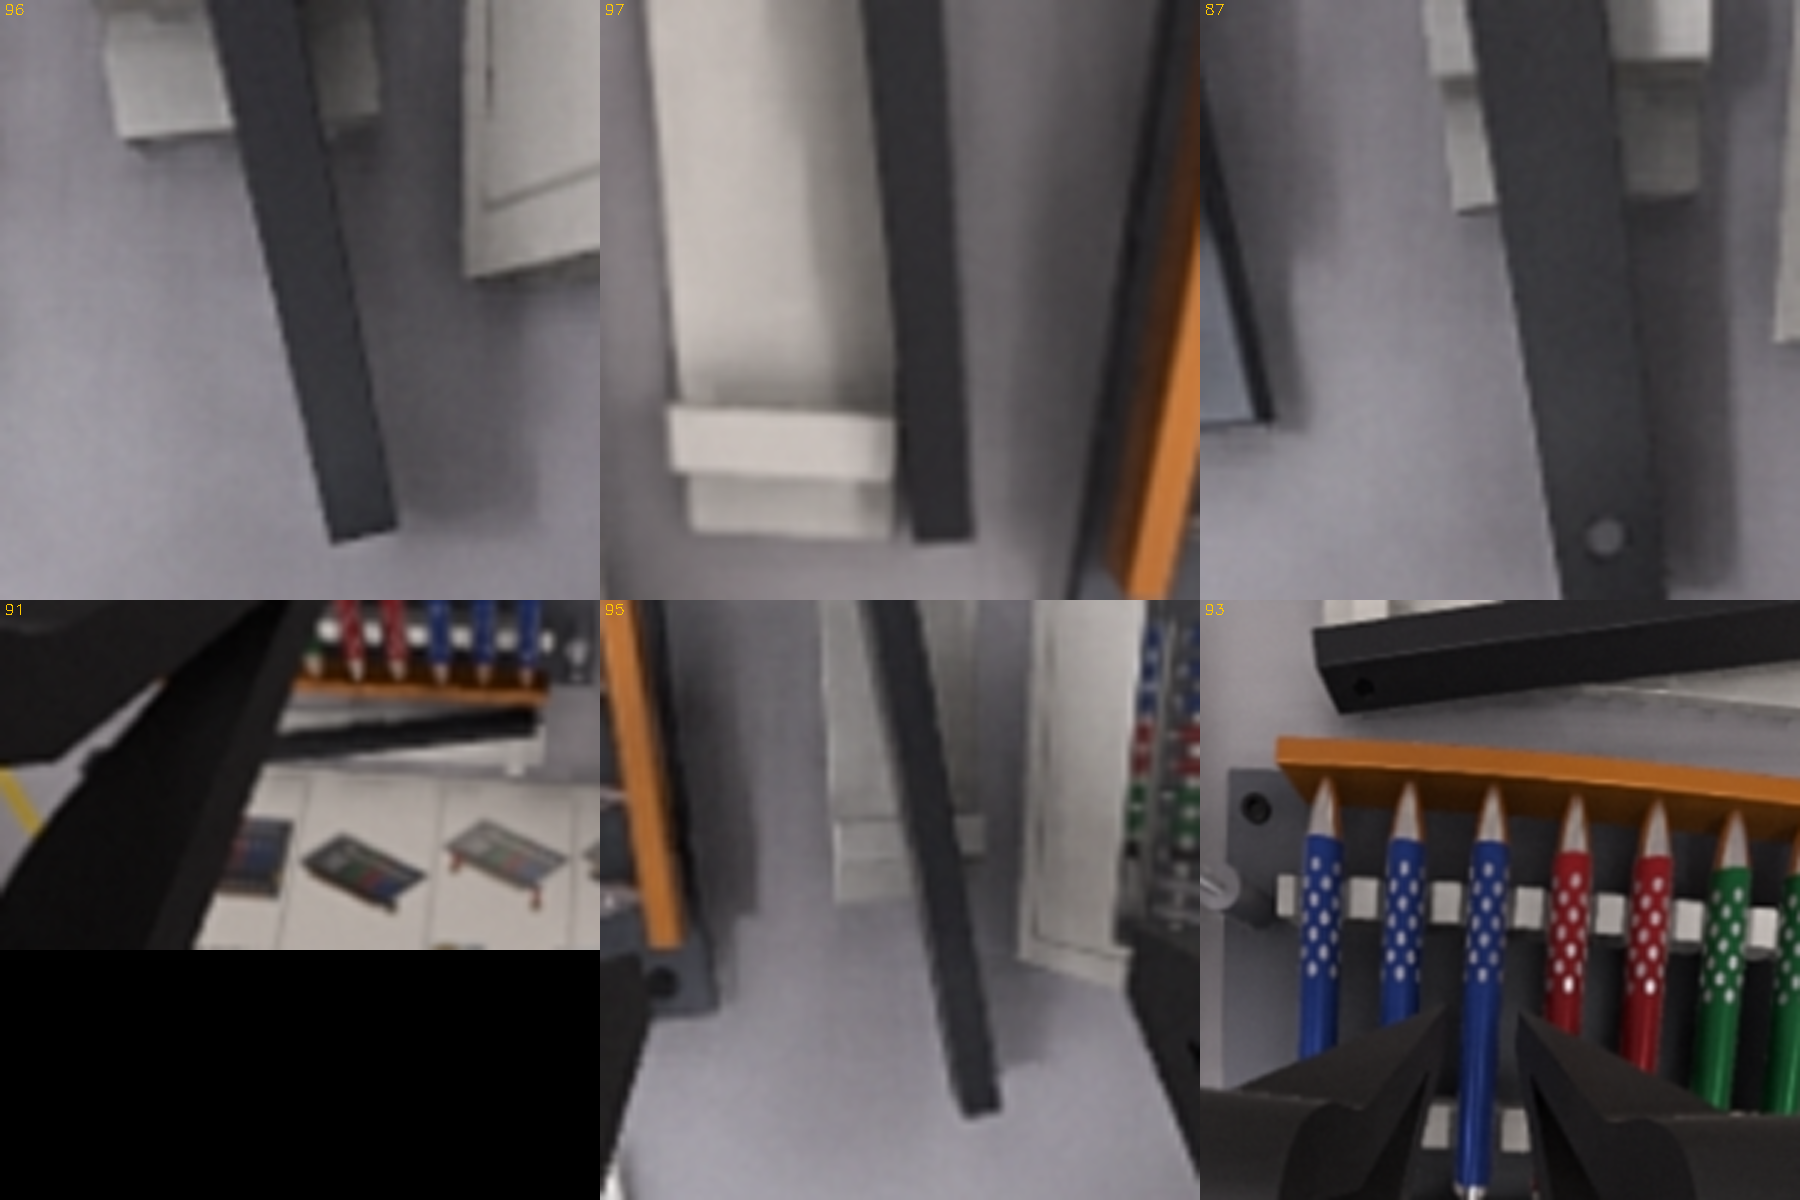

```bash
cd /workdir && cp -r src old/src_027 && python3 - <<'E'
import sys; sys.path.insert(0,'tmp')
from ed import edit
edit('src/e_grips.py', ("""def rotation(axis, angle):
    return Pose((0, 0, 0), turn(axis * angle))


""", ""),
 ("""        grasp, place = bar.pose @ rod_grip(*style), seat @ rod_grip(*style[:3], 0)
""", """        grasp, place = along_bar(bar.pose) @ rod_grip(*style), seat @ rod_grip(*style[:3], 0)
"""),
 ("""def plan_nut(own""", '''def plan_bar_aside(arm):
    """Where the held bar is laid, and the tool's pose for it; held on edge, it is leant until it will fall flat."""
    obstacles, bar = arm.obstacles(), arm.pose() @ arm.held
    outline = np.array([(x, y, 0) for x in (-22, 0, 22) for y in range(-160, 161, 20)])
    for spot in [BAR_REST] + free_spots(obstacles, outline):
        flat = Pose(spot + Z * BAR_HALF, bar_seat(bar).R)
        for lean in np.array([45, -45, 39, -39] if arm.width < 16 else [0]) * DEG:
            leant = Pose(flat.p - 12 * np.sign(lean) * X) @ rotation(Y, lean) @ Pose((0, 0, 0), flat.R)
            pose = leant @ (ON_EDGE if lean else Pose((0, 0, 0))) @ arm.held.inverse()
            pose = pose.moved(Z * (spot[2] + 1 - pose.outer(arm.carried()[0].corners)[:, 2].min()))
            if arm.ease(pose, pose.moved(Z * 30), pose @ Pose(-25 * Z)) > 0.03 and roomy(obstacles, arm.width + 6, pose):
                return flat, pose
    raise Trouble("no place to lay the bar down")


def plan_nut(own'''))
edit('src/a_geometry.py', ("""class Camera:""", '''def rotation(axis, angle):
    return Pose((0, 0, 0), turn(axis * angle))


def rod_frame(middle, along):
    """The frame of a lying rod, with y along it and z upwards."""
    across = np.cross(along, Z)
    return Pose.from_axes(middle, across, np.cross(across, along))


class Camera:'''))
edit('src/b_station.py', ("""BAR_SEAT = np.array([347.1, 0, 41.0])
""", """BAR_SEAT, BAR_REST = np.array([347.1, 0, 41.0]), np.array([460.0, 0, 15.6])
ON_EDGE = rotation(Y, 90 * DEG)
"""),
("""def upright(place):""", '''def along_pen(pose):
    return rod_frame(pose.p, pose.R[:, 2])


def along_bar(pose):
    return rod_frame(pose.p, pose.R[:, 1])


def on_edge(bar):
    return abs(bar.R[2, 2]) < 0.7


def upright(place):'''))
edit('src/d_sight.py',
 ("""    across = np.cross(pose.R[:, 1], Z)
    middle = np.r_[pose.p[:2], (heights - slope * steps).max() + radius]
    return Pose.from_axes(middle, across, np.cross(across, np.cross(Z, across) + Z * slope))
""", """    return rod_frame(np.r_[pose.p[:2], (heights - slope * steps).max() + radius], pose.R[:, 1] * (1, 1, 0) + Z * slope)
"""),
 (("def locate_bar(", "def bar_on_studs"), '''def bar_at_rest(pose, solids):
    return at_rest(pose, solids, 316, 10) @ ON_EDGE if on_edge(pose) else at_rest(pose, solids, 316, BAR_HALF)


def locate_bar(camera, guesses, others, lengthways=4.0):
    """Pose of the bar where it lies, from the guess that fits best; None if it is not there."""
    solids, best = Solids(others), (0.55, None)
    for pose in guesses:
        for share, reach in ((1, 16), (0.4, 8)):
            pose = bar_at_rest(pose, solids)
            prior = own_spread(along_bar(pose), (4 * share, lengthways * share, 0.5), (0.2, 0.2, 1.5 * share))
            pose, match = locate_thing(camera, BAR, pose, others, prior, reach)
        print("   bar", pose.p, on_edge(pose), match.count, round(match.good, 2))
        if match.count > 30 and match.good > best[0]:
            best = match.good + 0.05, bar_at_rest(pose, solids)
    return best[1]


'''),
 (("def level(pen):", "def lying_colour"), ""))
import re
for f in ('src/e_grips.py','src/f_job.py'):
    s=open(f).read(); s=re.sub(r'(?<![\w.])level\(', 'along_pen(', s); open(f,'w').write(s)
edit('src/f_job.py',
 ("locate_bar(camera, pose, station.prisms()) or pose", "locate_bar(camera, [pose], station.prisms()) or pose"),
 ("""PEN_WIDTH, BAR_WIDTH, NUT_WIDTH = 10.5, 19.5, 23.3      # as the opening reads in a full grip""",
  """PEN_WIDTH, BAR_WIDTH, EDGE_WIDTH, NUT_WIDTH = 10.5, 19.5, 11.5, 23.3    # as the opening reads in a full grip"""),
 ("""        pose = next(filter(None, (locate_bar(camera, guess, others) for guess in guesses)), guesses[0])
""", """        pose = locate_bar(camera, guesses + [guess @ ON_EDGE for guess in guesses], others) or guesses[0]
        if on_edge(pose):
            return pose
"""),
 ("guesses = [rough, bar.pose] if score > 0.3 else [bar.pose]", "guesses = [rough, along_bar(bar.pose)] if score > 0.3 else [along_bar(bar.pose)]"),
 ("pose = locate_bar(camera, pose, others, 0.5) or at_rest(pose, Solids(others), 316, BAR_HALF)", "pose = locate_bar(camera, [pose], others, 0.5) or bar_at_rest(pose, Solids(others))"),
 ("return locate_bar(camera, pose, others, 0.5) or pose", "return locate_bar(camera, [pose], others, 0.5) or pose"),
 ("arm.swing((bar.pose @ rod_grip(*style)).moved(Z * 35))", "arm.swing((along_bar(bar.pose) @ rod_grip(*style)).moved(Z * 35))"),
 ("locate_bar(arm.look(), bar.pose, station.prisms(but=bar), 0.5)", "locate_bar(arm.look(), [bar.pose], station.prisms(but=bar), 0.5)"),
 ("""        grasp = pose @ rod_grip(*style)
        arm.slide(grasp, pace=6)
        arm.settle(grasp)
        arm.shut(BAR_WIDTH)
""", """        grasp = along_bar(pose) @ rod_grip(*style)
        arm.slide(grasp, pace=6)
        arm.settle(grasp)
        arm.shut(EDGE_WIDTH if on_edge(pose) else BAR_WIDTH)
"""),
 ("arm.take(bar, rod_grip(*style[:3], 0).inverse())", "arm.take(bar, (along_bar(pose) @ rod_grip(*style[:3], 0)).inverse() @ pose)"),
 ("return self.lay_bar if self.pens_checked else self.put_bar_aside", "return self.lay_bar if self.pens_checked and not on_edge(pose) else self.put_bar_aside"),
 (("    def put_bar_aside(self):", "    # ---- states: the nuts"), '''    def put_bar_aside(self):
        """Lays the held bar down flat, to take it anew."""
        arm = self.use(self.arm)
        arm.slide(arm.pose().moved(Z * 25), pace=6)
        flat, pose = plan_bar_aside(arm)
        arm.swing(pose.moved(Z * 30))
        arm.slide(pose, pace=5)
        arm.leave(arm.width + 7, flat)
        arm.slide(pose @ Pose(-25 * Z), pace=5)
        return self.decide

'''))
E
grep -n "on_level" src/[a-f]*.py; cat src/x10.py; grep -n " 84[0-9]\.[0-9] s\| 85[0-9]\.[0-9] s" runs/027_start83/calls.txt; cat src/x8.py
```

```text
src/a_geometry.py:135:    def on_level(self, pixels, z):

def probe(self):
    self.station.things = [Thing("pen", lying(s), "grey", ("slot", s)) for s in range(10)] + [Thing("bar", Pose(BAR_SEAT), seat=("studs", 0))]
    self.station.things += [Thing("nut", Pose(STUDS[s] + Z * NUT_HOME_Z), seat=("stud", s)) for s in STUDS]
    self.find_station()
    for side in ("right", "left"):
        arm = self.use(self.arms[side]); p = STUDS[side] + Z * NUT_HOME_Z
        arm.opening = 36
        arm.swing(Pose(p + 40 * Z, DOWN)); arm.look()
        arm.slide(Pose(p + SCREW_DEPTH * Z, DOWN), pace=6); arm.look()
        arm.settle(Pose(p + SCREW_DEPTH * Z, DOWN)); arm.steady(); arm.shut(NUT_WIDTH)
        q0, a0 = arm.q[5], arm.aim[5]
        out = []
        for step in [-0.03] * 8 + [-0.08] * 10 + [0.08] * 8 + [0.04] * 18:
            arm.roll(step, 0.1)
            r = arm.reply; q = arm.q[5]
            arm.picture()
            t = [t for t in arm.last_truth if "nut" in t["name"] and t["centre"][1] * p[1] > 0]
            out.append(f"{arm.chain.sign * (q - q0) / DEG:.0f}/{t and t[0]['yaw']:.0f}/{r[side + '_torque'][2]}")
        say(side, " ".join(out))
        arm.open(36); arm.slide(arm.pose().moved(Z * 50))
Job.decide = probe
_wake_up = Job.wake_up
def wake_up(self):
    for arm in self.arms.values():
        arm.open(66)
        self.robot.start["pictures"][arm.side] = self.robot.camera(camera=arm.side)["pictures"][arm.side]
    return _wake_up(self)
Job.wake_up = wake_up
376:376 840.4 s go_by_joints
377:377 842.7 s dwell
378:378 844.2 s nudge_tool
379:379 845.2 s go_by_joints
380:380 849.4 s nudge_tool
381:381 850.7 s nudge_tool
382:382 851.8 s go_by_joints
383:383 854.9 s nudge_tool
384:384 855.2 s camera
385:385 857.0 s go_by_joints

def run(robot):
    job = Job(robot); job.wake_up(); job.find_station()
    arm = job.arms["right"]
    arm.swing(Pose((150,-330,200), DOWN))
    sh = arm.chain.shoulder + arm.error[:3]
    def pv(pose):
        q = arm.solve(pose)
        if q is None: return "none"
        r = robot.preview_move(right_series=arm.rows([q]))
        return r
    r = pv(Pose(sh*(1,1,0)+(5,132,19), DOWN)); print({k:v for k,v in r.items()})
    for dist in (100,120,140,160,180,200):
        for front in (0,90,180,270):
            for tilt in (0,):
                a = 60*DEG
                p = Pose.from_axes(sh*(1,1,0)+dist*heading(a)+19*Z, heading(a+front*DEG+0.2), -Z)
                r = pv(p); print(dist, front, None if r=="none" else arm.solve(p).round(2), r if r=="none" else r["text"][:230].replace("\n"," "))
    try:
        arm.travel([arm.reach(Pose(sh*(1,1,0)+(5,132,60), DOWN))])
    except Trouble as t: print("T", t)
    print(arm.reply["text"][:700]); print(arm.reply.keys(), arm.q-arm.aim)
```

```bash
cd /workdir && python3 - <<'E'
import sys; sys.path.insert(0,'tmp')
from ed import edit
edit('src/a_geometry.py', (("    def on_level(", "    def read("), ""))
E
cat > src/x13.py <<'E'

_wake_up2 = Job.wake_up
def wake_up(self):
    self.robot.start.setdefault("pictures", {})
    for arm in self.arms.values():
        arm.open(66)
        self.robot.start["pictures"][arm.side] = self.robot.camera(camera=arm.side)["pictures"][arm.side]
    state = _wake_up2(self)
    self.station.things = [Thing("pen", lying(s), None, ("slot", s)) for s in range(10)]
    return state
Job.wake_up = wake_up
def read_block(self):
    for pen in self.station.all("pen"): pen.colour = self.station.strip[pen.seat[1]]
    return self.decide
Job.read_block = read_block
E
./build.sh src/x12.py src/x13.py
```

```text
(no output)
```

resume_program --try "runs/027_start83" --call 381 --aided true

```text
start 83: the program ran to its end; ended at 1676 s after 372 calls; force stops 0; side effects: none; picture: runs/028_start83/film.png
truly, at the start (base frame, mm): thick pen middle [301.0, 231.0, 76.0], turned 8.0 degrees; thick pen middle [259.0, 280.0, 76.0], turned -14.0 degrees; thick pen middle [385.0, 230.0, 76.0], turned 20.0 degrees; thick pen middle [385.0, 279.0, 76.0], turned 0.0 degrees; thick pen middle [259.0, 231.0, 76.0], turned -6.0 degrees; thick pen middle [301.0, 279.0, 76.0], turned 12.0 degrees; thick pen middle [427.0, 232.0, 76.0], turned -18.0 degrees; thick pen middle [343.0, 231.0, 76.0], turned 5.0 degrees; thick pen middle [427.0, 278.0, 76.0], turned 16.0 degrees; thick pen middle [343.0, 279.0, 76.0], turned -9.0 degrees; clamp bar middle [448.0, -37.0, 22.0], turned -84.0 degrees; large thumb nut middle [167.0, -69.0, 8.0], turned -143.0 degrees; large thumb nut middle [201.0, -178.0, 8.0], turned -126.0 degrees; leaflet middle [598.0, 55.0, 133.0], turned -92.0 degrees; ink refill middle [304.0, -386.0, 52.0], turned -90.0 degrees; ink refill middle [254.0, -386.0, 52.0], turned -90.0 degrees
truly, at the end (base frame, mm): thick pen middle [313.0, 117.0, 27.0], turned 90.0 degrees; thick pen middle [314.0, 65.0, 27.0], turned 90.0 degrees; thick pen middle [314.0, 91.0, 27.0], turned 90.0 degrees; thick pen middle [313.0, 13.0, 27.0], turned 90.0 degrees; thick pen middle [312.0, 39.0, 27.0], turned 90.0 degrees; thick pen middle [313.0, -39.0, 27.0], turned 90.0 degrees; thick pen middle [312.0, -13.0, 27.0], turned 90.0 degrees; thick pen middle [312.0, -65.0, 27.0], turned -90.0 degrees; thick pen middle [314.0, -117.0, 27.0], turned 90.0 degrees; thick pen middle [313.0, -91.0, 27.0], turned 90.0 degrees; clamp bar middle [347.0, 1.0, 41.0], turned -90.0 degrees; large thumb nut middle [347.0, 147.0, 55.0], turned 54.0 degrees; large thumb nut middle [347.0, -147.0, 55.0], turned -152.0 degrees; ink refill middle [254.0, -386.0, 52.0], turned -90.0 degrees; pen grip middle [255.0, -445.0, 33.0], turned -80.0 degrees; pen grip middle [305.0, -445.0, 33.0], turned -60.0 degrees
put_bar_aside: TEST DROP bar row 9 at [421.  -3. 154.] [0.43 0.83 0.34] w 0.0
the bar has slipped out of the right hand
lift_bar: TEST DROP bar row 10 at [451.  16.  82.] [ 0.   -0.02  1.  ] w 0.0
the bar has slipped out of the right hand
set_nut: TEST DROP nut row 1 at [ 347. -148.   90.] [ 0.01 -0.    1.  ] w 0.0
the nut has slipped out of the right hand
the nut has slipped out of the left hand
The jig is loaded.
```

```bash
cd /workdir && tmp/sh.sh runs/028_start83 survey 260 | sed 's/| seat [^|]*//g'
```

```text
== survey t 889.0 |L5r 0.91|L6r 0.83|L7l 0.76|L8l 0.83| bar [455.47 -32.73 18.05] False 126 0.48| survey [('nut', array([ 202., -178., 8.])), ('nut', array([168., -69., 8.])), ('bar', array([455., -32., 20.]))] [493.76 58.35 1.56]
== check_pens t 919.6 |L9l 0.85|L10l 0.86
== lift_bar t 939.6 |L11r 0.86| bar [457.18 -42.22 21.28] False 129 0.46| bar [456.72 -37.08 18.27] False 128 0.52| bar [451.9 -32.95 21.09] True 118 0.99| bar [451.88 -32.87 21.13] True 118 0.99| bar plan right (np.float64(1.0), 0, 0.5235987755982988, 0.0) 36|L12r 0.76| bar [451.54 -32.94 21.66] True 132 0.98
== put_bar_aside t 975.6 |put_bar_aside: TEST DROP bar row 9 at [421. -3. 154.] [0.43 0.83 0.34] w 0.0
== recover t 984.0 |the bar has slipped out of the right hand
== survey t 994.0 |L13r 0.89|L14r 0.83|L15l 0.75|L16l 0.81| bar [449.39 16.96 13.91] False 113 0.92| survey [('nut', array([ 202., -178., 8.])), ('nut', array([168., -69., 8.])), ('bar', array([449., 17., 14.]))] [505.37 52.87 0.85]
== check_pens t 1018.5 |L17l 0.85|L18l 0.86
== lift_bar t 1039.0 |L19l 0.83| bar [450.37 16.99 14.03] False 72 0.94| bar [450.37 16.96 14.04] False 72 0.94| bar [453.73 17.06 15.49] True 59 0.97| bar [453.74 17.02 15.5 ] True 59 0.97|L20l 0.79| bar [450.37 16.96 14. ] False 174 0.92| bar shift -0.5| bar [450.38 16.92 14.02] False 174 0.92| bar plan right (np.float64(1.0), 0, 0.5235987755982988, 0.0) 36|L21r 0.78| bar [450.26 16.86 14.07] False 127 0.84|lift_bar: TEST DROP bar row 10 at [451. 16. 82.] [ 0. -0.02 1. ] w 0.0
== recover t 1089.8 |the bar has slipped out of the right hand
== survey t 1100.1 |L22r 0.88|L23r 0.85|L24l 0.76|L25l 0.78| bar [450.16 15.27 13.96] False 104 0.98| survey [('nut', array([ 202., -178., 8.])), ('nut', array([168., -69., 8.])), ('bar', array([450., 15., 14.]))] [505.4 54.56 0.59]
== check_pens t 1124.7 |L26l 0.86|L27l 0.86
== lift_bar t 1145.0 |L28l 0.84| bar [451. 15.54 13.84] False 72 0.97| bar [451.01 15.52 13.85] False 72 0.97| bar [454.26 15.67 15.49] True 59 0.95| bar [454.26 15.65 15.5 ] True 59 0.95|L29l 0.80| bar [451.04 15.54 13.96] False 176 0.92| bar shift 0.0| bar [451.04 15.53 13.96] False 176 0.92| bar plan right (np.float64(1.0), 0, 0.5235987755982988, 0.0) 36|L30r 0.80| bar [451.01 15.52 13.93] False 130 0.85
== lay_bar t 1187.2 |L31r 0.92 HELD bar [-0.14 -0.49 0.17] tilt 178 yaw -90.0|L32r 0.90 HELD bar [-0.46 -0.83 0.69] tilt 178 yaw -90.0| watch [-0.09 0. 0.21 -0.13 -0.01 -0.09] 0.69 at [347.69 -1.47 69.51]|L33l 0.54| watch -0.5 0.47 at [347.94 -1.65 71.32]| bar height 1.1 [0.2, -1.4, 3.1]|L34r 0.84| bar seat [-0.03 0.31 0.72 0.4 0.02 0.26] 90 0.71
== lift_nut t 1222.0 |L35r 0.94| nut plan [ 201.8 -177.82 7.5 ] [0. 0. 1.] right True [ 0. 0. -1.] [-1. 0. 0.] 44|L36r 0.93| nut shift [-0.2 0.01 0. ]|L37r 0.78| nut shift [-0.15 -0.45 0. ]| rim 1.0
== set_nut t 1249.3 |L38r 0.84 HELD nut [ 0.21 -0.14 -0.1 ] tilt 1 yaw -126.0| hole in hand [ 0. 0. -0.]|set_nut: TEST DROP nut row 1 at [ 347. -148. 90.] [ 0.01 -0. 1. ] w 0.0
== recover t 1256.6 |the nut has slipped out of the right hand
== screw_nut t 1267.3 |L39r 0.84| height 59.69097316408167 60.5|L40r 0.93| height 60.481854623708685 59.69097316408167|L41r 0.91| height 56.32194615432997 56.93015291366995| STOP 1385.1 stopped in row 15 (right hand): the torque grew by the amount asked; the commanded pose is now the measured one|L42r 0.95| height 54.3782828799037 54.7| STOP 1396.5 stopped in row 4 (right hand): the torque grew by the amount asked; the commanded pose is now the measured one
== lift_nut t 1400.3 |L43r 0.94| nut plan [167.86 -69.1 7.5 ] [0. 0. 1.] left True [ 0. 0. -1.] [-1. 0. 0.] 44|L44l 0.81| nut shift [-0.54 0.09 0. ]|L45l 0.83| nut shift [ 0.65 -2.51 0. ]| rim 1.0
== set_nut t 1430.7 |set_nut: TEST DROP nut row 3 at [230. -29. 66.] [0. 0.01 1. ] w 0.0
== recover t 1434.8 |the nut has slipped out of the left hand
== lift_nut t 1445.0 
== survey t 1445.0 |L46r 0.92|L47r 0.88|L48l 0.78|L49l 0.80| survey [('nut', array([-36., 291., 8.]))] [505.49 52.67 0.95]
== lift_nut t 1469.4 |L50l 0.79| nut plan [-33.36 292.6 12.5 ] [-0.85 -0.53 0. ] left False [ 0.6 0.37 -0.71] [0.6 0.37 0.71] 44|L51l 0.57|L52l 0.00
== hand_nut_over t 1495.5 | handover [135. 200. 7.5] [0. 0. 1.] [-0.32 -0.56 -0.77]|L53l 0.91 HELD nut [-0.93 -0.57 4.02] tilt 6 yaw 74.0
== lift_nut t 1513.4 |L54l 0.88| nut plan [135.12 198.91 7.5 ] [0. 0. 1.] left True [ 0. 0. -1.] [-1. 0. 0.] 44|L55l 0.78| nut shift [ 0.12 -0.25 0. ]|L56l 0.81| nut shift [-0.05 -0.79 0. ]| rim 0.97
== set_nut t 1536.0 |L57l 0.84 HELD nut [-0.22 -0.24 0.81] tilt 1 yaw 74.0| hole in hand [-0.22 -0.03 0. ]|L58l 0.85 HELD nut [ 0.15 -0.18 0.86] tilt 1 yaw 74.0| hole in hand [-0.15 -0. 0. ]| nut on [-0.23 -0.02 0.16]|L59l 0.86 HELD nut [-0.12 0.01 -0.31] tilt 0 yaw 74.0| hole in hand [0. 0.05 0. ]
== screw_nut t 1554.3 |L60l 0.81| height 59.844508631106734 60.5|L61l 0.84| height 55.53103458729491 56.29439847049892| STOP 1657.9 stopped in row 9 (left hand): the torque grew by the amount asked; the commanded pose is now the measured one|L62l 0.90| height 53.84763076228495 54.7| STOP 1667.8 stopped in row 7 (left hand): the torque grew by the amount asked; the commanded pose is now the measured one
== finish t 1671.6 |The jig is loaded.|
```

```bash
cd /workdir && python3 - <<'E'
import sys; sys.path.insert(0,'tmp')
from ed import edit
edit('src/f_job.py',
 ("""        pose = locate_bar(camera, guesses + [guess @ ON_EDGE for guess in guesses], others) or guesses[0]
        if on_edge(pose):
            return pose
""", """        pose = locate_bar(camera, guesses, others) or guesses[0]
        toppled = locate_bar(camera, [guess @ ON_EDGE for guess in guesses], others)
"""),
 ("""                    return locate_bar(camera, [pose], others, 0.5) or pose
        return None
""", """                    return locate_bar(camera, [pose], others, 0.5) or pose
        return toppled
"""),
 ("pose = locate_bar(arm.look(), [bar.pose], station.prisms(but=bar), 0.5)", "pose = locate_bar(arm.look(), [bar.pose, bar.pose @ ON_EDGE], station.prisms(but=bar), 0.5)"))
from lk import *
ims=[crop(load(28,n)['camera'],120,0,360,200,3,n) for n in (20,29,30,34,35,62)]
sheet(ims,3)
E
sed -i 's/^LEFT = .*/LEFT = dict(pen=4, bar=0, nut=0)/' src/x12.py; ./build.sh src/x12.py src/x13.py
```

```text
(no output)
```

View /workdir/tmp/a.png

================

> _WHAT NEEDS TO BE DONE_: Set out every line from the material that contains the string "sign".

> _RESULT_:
            leant = Pose(flat.p - 12 * np.sign(lean) * X) @ rotation(Y, lean) @ Pose((0, 0, 0), flat.R)
            out.append(f"{arm.chain.sign * (q - q0) / DEG:.0f}/{t and t[0]['yaw']:.0f}/{r[side + '_torque'][2]}")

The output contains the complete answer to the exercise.